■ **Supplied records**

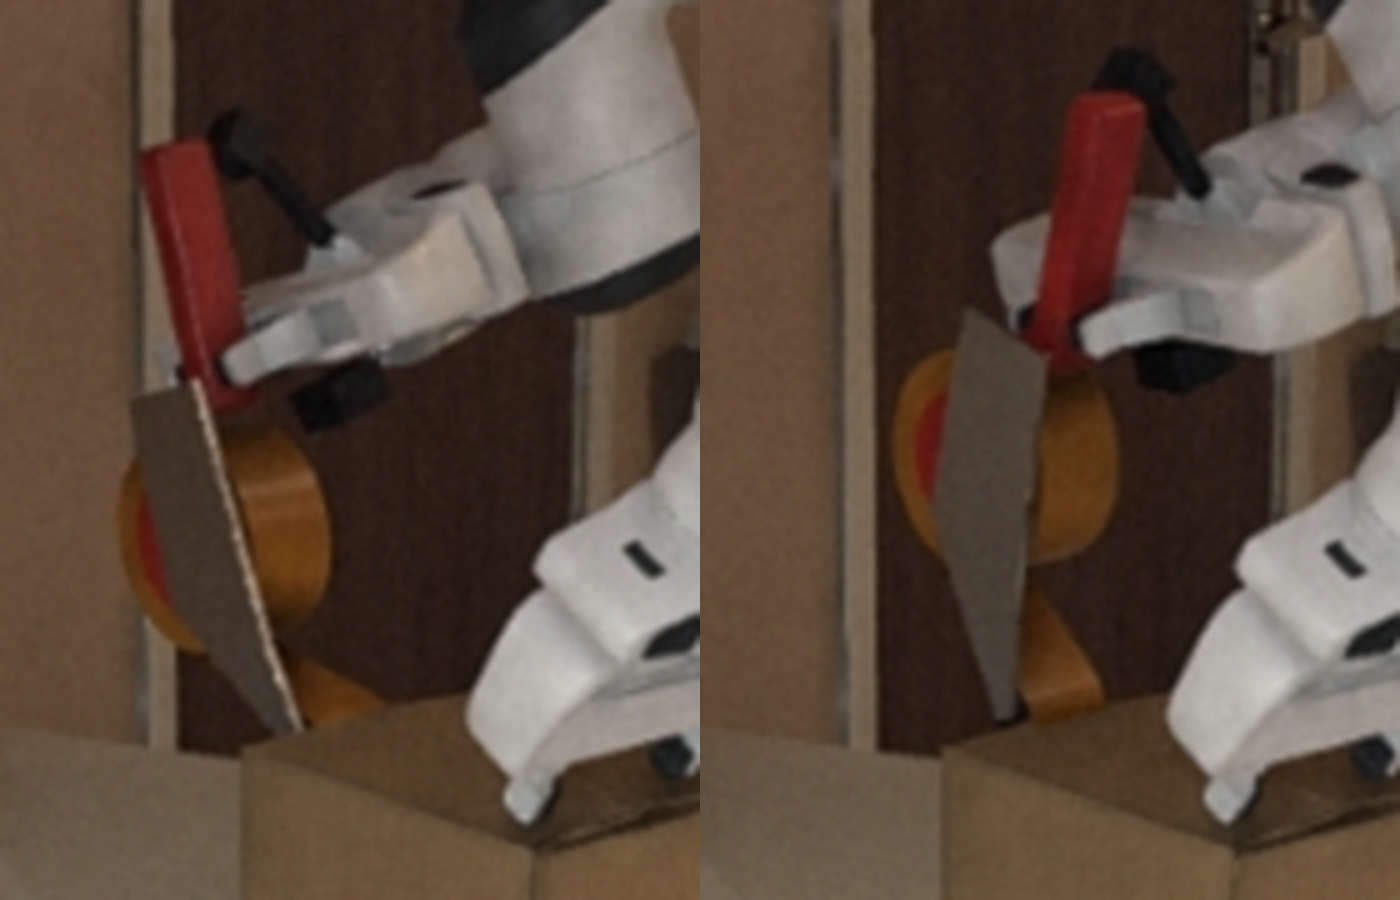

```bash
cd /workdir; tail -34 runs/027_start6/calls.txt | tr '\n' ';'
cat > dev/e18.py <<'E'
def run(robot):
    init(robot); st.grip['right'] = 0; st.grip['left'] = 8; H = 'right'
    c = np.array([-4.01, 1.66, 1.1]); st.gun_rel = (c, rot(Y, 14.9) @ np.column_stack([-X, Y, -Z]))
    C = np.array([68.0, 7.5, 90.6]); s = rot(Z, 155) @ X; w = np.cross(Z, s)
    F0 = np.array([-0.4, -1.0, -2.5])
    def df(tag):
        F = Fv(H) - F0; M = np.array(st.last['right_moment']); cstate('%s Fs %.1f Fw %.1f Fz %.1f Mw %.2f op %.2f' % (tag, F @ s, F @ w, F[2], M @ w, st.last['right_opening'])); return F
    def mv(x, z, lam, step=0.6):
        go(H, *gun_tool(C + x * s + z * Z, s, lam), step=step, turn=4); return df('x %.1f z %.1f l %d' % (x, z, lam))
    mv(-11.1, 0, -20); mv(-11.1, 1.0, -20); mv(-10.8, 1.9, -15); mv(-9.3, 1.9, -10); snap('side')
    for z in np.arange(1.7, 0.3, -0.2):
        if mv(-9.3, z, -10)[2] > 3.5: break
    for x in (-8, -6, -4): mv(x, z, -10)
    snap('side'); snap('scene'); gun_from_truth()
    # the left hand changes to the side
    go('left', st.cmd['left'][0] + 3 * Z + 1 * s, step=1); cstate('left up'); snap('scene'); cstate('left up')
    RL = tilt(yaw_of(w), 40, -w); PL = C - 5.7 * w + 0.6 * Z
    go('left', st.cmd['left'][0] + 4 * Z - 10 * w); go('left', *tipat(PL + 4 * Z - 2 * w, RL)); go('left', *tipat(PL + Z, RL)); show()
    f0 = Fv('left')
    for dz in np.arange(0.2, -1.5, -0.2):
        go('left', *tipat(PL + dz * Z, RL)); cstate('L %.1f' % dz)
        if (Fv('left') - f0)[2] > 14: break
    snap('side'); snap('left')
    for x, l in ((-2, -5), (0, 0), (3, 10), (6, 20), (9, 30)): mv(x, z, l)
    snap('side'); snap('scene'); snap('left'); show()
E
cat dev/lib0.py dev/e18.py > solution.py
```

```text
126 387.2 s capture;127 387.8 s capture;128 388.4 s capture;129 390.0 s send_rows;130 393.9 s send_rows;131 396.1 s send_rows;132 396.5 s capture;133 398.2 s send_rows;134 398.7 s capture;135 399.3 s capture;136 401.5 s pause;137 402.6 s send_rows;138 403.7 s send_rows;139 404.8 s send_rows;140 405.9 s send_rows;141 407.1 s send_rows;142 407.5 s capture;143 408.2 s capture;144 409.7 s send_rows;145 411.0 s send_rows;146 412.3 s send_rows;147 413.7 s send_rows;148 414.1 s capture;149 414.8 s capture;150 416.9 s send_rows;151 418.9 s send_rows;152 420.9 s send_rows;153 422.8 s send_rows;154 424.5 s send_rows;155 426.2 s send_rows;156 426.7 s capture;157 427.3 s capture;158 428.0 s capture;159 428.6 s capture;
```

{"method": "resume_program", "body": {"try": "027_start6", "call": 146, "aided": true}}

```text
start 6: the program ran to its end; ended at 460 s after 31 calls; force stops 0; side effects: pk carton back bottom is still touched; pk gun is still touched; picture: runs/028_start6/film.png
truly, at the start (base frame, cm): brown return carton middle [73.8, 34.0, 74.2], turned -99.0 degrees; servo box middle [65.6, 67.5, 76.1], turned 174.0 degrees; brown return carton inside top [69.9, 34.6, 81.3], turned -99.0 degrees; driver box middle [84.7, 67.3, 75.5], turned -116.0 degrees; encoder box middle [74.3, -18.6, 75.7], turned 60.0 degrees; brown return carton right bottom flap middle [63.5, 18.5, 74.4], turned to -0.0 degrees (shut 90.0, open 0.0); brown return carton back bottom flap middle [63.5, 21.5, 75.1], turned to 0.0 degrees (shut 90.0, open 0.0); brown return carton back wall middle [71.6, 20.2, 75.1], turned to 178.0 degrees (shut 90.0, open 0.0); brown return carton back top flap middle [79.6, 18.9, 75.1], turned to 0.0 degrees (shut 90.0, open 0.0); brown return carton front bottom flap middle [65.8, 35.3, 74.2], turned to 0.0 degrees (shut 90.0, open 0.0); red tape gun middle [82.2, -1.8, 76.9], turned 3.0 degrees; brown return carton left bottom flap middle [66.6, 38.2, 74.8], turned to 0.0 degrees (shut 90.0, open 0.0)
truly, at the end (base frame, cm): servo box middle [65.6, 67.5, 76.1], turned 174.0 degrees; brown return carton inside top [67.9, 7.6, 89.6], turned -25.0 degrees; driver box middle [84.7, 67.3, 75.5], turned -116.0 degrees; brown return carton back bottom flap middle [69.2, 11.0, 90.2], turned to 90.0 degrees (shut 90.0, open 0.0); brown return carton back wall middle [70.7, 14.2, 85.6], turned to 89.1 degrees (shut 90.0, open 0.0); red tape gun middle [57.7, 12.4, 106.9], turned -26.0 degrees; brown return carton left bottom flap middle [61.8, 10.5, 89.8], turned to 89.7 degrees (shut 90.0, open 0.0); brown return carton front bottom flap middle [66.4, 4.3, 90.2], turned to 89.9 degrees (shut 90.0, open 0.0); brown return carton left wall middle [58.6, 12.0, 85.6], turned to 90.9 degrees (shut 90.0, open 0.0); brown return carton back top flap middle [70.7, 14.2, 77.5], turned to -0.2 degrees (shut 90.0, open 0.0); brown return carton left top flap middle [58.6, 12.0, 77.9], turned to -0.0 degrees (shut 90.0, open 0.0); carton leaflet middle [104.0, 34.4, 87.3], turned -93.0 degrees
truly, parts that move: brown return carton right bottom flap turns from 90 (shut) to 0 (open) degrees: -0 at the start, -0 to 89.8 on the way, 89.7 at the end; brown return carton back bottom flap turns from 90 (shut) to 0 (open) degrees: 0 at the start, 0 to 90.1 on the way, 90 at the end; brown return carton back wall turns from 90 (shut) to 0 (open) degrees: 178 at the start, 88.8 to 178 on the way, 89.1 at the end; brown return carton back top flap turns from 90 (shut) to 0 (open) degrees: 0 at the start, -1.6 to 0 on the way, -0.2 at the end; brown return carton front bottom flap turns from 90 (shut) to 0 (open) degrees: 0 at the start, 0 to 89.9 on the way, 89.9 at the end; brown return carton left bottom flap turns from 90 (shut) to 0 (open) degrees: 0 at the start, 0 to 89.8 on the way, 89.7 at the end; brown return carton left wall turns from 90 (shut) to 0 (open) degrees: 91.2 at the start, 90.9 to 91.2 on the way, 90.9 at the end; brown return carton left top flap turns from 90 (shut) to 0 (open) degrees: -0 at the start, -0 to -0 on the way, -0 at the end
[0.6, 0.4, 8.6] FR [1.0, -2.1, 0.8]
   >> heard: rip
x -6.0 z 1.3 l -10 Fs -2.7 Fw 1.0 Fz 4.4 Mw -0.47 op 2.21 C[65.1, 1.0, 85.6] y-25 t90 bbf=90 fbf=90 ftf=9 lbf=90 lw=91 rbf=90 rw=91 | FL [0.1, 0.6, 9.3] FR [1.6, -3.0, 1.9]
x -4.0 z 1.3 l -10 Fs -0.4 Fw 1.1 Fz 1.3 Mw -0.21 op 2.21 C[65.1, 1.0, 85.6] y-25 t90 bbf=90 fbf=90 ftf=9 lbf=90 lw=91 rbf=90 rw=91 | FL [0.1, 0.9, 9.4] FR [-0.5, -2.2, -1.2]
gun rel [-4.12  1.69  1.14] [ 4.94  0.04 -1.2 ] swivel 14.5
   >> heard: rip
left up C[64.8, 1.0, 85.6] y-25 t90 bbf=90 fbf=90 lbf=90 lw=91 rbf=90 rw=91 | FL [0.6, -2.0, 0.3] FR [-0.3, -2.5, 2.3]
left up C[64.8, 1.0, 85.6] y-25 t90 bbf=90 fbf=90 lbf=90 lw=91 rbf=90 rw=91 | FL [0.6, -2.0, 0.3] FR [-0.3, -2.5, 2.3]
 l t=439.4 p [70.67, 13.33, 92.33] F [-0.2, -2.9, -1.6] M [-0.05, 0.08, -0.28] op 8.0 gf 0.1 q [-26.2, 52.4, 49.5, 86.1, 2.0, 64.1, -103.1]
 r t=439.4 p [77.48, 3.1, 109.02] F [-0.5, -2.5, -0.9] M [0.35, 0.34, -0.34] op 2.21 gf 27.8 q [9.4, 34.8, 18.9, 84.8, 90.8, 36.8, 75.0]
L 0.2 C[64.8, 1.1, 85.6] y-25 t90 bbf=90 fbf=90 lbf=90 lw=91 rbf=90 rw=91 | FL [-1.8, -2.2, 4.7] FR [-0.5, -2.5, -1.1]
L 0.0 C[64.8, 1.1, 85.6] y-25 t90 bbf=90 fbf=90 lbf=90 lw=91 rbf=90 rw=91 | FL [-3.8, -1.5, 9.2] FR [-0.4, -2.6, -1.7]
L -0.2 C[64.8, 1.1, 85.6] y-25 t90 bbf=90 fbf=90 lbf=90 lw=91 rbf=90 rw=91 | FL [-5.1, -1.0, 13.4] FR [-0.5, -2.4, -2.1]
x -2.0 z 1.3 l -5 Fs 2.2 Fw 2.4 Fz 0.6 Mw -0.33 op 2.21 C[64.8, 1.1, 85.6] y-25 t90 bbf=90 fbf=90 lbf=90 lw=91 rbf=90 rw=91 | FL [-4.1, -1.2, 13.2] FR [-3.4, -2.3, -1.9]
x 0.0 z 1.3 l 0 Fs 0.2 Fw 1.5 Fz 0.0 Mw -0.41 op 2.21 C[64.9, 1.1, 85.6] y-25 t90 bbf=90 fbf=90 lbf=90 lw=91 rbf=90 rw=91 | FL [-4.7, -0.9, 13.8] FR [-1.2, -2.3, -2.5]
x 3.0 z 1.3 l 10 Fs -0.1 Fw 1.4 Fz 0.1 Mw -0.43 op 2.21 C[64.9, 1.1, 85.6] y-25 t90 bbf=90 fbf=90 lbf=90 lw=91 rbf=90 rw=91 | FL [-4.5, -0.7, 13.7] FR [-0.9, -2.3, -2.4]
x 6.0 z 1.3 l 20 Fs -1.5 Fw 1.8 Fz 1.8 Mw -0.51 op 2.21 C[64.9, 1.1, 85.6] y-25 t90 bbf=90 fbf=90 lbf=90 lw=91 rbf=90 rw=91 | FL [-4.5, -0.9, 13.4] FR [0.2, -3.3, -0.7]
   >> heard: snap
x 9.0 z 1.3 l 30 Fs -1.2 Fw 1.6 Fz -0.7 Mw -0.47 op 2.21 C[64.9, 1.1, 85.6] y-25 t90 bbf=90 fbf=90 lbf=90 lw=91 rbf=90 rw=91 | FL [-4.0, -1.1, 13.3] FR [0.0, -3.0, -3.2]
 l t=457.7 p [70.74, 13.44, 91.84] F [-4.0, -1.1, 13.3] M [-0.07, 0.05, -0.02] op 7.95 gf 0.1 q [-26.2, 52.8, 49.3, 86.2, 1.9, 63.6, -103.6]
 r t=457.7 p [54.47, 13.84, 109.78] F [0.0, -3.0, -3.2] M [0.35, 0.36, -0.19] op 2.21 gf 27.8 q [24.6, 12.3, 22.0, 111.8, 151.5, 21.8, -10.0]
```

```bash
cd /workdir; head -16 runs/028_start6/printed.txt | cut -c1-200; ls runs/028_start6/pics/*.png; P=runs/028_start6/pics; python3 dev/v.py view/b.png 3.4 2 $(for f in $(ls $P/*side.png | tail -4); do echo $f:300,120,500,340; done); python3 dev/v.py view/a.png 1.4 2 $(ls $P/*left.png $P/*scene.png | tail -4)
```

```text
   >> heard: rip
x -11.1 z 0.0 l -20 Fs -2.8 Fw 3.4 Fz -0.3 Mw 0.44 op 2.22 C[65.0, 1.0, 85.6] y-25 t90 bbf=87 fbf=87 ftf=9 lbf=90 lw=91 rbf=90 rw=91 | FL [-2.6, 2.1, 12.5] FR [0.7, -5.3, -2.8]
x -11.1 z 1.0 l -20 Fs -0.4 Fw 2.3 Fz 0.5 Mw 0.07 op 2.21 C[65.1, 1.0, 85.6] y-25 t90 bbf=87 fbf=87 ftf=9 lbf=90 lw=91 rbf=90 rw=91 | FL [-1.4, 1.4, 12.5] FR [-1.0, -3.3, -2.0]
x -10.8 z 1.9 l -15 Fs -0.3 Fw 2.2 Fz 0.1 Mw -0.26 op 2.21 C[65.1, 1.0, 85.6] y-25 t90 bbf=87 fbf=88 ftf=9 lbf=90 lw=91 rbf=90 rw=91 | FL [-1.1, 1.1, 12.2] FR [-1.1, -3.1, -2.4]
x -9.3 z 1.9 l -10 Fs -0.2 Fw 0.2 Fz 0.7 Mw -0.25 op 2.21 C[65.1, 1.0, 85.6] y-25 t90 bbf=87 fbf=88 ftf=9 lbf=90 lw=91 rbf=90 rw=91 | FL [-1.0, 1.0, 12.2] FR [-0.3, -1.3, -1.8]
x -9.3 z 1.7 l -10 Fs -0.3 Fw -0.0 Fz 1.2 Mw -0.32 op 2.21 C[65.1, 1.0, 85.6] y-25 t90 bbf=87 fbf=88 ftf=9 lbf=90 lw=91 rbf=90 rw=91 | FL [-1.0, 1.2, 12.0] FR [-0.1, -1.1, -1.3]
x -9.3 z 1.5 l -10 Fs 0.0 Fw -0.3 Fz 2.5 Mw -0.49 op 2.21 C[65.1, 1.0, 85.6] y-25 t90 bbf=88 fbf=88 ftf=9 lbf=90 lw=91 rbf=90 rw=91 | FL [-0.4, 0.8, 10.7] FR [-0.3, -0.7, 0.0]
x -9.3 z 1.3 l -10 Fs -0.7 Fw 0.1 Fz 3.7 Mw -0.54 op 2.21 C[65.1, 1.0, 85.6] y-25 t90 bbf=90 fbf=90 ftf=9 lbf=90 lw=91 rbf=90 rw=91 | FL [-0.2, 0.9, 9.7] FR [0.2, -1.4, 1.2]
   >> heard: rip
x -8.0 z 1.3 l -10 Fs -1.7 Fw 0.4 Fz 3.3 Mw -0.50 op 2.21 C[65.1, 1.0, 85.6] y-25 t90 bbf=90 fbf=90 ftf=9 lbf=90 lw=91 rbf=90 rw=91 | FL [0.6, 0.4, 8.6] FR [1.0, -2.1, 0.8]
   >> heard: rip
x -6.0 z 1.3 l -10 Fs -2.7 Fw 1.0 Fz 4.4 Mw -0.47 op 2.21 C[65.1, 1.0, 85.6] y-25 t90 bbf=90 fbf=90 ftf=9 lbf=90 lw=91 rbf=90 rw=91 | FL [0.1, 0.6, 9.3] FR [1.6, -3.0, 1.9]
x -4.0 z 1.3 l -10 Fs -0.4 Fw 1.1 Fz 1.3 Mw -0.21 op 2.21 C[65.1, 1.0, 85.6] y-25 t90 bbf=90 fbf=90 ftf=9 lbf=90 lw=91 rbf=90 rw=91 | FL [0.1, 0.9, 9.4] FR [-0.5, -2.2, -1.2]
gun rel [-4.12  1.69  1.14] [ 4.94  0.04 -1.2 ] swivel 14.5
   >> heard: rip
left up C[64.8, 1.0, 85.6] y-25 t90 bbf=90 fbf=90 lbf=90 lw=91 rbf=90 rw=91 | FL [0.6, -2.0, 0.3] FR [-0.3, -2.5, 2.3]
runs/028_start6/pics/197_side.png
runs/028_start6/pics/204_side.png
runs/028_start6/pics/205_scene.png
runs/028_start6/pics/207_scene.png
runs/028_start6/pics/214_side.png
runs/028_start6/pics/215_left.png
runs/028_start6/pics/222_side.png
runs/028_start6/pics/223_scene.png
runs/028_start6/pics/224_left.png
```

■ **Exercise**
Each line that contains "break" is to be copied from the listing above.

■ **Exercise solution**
        if mv(-9.3, z, -10)[2] > 3.5: break
        if (Fv('left') - f0)[2] > 14: break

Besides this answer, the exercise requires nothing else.